Today’s Wonder of the Day was inspired by Ethan. Ethan Wonders, “How long have people been hunting for treasure?” Thanks for WONDERing with us, Ethan!
Parrot: *squawk!* Hey Monkey! Do you know what a pirate's favorite letter is?
Monkey: *sigh* Yes. That's an old one. It's arrrrrrgggghhhhhh.
Parrot: *squawk!* Nope! 'Tis the C!
We were in a hurry, so we chuckled and moved on. The whole rest of the day, though, we couldn't help thinking about pirates sailing the high seas.
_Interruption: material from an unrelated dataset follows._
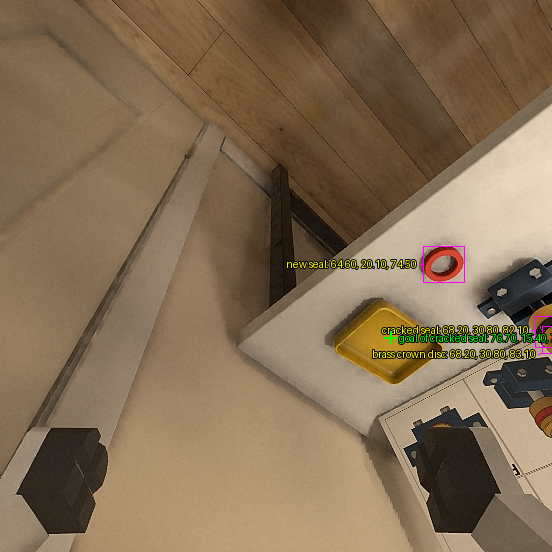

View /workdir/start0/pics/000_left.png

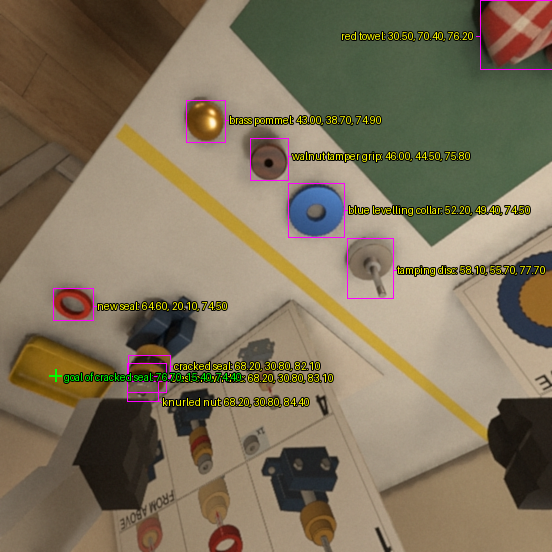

Have you ever imagined what it would be like to check out an old book from the library and discover a map that leads to hidden treasures? If X marks the spot, wouldn't it be a grand adventure to hunt for the hidden treasure?
If you've always dreamed of hunting for hidden treasure, you don't need to wait for a treasure map to fall into your lap. All you need is a poem, a sense of adventure, and a lot of time to search the Rocky Mountains.
In 2010, Forrest Fenn, an eccentric millionaire and retired art and antiquities dealer from Santa Fe, New Mexico, hid a secret treasure chest somewhere in the Rocky Mountains. He had just survived a battle with cancer and wanted to leave a legacy that would inspire and bring hope to others.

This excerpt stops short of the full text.